= British Radio Valve Manufacturers' Association =

Former trade association and cartel

The British Radio Valve Manufacturers' Association (BVA) was a 20th-century cartel of vacuum tube (valve) manufacturers in the United Kingdom that was designed to protect their interests from foreign competition. The cartel dictated (among other things) the price of valves and how they were numbered.

The BVA grew out of the Electric Lamp Manufacturer's Association of Great Britain (ELMA), itself a price-fixing cartel. In 1924, the valve manufacturers' committee of ELMA became the Valve Manufacturers' Association, and then in July 1926 The British Radio Valve Manufacturers' Association.

The numbering scheme was supposedly designed to make it difficult to identify American equivalents, which were typically half the British retail price in their home country; American types manufactured in the UK by companies such as Brimar sold at the same price as their UK counterparts due to the BVA's insistence.
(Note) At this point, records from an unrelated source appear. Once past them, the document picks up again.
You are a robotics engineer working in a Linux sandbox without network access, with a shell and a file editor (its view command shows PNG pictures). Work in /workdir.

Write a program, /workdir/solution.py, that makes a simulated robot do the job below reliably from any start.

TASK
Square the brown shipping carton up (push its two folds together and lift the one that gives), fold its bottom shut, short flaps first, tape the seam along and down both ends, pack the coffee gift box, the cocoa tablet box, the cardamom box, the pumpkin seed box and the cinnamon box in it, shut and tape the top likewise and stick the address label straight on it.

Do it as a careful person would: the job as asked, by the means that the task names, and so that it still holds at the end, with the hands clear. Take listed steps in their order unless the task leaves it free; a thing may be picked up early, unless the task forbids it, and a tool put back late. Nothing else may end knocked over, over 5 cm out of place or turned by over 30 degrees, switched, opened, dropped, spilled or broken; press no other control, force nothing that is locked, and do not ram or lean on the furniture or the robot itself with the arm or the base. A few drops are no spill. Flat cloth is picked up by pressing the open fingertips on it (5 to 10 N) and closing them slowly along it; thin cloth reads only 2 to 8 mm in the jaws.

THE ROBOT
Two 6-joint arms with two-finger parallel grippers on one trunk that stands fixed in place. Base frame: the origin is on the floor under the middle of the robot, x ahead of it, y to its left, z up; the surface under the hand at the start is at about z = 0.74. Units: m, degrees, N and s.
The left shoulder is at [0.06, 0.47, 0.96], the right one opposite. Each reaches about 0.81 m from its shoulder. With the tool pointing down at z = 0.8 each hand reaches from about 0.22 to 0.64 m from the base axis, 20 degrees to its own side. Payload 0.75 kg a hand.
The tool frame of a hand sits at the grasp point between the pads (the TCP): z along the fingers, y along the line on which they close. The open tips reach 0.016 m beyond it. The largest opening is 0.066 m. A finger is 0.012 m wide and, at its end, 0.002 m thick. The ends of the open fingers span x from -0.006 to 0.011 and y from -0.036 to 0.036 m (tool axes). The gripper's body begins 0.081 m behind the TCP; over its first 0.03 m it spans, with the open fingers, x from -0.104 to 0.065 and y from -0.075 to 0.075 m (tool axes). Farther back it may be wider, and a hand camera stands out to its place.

All manufacturers eventually published their own lists of 'equivalents' between their own valves and those of other manufacturers, including American types, so cross-referencing became easy, in the UK at least.

The BVA dictated that no more than one electrode structure could be contained within one envelope, because the association levied a charge of initially £1 per valveholder to cover royalties on any of its members' patent rights. Pressure from set-makers for multi-structure valves to overcome the BVA's edict led to British and European manufacturers introducing multi-structure valves, and these eventually became common.

Of twelve valve manufacturers, nine were members of the association.

Members competed freely to supply valves to radio-set manufacturers who were on the association's white-list, even selling at below cost. In contrast, replacement valves for repair of sets were sold to consumers at a far higher price, fixed by the association. This was advantageous to association members, as the market for replacement valves was far less elastic than the market for new radio sets, and furthermore, the sale of new sets created a demand for replacement valves.

Faced with the Restrictive Trade Practices Act 1956, the BVA announced its abandonment of price fixing effective from 1 September 1956, though with the caveat that it does not follow that the prices of comparable valves and tubes will necessarily vary between one manufacturer and another in the immediate future. The then members of the BVA were A.C. Cossor, Edison and Swan Electric Light Company, Ever Ready Radio Valve Company, Ferranti, GEC, Marconiphone, Mullard, Philips and STC.